- Sadyr Japarov and Vladimir Putin in front of Yntymak Ordo, November 2025
- Interactive map of the Yntymak Ordo area

General information
- Architectural style: Neoclassical
- Location: Bishkek, Kyrgyzstan
- Coordinates: 42°48′28″N 74°34′55″E﻿ / ﻿42.8079°N 74.5820°E
- Current tenants: President of Kyrgyzstan
- Construction started: 2022
- Completed: 2024
- Opened: 31 August 2024

= Yntymak Ordo =

The Yntymak Ordo (Ынтымак Ордо) is an official presidential residence in Bishkek, Kyrgyzstan. It is the current official home of President of Kyrgyzstan Sadyr Japarov. Opened in 2024, it serves as the seat of the President of Kyrgyzstan and the Cabinet of Ministers. The building stands on the former site of the Issyk-Kul Hotel.

== History ==
The construction began in the spring of 2022, following the demolition of the Soviet-era Issyk-Kul Hotel. The project was initiated by President Sadyr Japarov as part of a broader effort to rebrand Kyrgyzstan's national image. Although initially intended to be completed by 31 August 2023, construction faced delays due to labor shortages. The building was officially inaugurated on Independence Day in 2024. The complex was initially referred to as Yntymak-Manas Ordo, referencing both national unity and the Epic of Manas, a foundational figure in Kyrgyz identity. However, the official presentation dropped the "Manas" component, and the structure was formally unveiled as Yntymak Ordo. The event was attended by numerous dignitaries, including members of parliament, foreign diplomats, and former president Sooronbay Jeenbekov. A performance by Swedish-Kyrgyz violinist Daniel Lozakovich highlighted the cultural significance of the occasion.

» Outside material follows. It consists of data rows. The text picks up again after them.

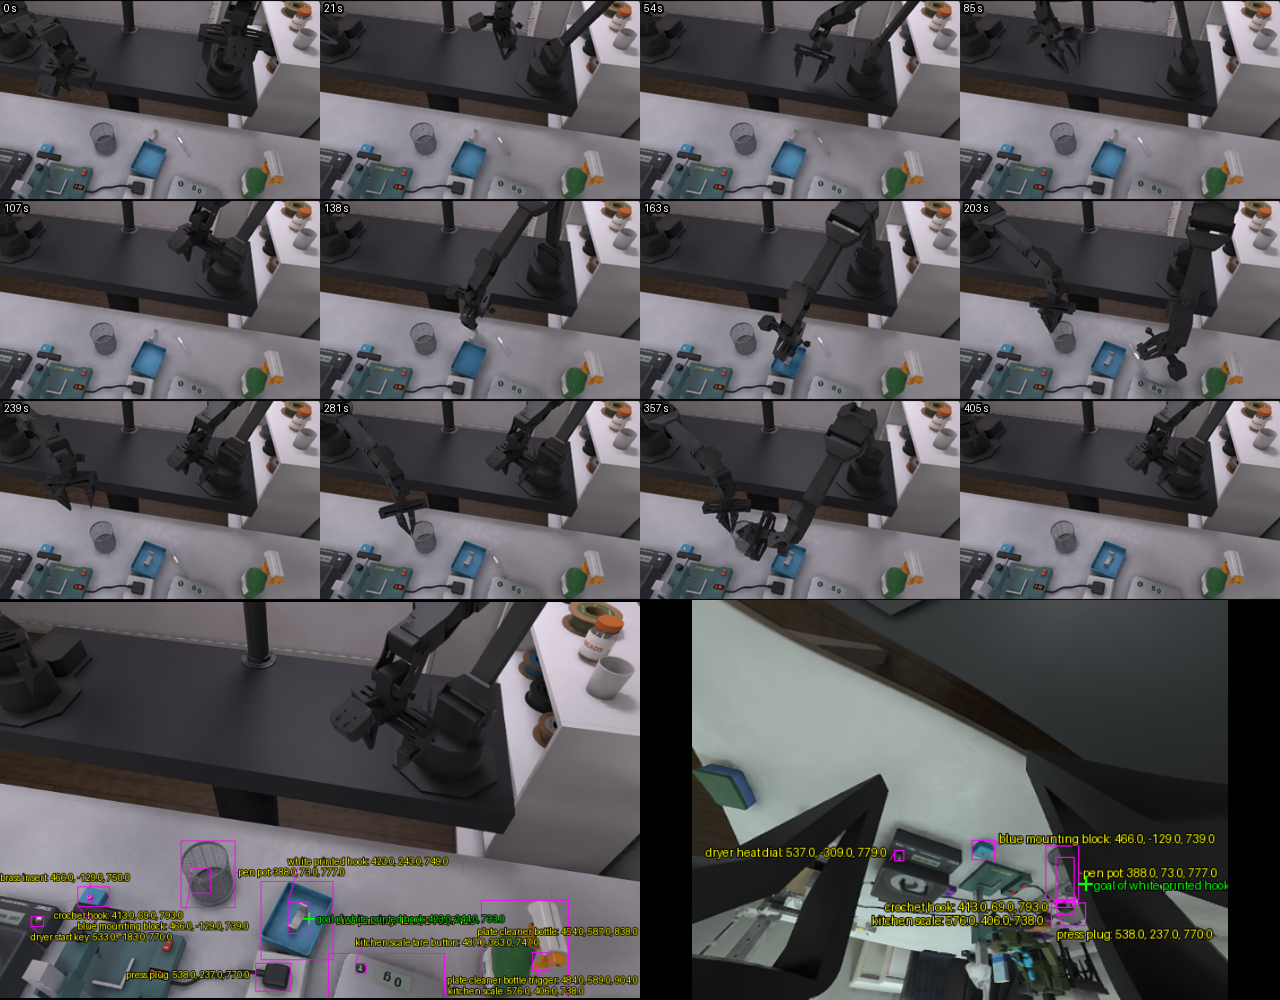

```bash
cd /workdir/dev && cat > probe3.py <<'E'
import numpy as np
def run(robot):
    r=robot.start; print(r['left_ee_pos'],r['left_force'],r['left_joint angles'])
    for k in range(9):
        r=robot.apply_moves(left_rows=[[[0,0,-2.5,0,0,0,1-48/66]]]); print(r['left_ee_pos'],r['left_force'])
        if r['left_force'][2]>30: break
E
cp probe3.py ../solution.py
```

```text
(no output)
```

In 2024, President Japarov ordered the creation of a portrait of Apas Jumagulov, who served as the Prime Minister of Kyrgyzstan from 14 December 1993 to 24 March 1998, to be displayed in the corridors of Yntymak Ordo in honor of Jumagulov's 90th birthday.

== Controversy ==
The cost of the building and the identities of its investors and contractors have not been publicly disclosed, raising concerns about transparency. Some critics argue that the project reflects authoritarian tendencies and serves more as a symbol of personal power than national unity.